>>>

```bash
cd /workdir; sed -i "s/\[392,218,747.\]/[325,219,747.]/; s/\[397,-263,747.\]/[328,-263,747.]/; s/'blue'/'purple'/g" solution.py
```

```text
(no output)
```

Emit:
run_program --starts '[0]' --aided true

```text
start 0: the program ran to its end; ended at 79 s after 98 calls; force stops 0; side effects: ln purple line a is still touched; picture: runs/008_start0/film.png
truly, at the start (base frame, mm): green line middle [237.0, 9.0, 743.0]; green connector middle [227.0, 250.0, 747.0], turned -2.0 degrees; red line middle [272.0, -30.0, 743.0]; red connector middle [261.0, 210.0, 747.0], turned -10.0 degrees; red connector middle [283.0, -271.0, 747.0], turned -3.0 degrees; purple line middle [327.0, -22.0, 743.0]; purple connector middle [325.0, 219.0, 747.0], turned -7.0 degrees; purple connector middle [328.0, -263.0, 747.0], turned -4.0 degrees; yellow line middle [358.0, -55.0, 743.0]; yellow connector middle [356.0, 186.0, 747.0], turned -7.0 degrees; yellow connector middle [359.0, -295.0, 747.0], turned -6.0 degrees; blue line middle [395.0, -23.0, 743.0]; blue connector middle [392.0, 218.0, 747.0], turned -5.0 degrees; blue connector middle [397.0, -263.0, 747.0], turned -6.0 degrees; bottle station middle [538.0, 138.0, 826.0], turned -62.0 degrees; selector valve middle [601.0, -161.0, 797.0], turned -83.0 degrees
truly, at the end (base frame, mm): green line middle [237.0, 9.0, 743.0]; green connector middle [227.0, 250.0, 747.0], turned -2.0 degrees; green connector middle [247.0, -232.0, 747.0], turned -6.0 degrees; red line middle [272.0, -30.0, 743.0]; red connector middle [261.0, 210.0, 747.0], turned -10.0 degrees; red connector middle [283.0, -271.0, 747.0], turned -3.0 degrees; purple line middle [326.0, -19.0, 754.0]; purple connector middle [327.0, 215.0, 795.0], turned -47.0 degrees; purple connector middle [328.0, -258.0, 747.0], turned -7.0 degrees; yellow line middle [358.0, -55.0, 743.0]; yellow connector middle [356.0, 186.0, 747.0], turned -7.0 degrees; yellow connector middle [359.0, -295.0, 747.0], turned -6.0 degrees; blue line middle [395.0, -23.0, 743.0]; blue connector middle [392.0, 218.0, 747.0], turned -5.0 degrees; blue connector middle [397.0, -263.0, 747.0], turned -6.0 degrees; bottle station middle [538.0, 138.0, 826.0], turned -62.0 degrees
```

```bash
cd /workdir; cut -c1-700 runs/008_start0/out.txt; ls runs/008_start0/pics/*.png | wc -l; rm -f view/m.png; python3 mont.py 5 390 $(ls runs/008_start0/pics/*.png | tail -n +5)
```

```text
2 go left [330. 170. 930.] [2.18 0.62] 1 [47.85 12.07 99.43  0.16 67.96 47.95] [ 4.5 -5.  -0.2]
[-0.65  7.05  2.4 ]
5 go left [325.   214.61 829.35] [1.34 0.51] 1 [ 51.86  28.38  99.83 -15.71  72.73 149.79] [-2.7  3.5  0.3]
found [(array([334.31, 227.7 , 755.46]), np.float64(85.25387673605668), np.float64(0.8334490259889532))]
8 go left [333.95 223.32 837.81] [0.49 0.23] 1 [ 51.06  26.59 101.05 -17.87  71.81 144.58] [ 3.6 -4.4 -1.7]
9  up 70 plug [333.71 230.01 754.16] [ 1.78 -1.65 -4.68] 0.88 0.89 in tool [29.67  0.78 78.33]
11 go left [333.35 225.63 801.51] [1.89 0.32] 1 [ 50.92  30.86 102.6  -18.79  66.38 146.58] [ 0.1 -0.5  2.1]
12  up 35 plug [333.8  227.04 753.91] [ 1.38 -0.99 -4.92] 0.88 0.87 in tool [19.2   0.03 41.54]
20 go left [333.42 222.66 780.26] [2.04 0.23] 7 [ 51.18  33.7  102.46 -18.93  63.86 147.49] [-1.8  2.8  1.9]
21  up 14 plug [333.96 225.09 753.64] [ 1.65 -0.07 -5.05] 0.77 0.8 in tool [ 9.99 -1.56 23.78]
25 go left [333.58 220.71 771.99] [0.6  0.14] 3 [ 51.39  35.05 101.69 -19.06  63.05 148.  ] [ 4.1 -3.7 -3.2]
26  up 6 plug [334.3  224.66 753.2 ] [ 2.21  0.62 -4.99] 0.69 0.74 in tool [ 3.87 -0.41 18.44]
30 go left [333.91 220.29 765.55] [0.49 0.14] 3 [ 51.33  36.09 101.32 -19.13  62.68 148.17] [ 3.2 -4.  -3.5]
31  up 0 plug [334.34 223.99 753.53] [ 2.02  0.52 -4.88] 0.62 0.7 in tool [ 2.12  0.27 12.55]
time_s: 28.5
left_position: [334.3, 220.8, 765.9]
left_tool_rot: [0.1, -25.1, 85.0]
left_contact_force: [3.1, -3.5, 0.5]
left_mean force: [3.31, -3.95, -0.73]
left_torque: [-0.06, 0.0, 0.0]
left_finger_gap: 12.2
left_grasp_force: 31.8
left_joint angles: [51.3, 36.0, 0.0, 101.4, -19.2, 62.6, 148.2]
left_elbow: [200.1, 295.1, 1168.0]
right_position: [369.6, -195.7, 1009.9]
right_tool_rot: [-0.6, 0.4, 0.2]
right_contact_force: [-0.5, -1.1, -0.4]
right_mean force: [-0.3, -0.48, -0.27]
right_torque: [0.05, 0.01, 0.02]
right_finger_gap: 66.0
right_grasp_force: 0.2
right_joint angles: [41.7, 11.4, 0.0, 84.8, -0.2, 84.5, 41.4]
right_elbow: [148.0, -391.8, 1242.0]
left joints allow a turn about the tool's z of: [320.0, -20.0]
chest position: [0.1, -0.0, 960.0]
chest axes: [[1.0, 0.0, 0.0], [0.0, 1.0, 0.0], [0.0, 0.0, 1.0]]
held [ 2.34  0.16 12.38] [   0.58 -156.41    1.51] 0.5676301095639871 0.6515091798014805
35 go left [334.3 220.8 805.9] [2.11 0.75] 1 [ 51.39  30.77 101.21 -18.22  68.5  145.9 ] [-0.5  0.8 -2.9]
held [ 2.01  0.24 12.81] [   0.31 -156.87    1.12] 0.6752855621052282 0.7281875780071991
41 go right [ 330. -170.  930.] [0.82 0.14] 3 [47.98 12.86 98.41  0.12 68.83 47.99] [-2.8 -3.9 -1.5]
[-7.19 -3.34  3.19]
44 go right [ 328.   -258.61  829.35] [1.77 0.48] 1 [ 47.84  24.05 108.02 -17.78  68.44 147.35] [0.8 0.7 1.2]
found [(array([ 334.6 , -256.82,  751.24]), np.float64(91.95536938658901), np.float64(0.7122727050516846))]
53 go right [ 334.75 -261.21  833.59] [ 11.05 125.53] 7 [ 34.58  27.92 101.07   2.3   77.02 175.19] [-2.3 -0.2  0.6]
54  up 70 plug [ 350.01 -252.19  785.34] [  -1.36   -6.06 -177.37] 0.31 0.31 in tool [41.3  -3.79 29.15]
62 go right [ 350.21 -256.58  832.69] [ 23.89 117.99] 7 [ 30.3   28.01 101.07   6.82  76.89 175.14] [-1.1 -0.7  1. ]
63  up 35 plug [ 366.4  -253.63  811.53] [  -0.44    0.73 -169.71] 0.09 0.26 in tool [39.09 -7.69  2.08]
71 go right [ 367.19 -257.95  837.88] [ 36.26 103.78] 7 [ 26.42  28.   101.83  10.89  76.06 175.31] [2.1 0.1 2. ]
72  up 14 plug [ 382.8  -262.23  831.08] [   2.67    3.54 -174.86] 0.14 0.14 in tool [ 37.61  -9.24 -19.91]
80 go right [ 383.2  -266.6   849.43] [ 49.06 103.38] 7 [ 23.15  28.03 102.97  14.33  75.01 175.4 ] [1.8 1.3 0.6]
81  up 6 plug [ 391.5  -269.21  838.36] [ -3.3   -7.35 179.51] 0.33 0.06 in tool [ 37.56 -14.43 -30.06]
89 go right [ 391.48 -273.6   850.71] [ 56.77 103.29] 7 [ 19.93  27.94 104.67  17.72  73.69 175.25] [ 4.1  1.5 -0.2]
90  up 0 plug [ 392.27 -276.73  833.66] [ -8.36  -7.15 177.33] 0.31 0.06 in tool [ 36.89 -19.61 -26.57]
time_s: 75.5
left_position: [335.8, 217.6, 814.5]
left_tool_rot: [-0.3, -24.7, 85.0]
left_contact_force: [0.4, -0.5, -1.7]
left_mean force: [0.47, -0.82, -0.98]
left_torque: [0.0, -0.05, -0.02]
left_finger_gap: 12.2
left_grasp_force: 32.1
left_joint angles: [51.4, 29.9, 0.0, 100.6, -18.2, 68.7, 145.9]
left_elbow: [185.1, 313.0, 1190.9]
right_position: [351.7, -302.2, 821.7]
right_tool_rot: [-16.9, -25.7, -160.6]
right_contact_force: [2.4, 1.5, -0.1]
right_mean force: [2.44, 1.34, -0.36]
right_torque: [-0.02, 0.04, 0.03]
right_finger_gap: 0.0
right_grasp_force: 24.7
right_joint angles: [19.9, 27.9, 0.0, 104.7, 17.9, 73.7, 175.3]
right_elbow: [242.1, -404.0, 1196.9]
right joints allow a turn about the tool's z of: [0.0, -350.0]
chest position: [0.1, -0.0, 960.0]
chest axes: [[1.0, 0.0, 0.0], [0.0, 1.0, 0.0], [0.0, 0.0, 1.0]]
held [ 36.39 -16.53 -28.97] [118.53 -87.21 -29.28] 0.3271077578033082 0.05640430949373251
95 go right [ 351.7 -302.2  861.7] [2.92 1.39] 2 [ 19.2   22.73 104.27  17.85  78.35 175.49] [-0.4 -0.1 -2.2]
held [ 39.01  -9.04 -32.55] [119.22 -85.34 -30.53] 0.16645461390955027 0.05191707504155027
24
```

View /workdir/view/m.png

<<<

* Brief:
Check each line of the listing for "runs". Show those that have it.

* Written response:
start 0: the program ran to its end; ended at 79 s after 98 calls; force stops 0; side effects: ln purple line a is still touched; picture: runs/008_start0/film.png
cd /workdir; cut -c1-700 runs/008_start0/out.txt; ls runs/008_start0/pics/*.png | wc -l; rm -f view/m.png; python3 mont.py 5 390 $(ls runs/008_start0/pics/*.png | tail -n +5)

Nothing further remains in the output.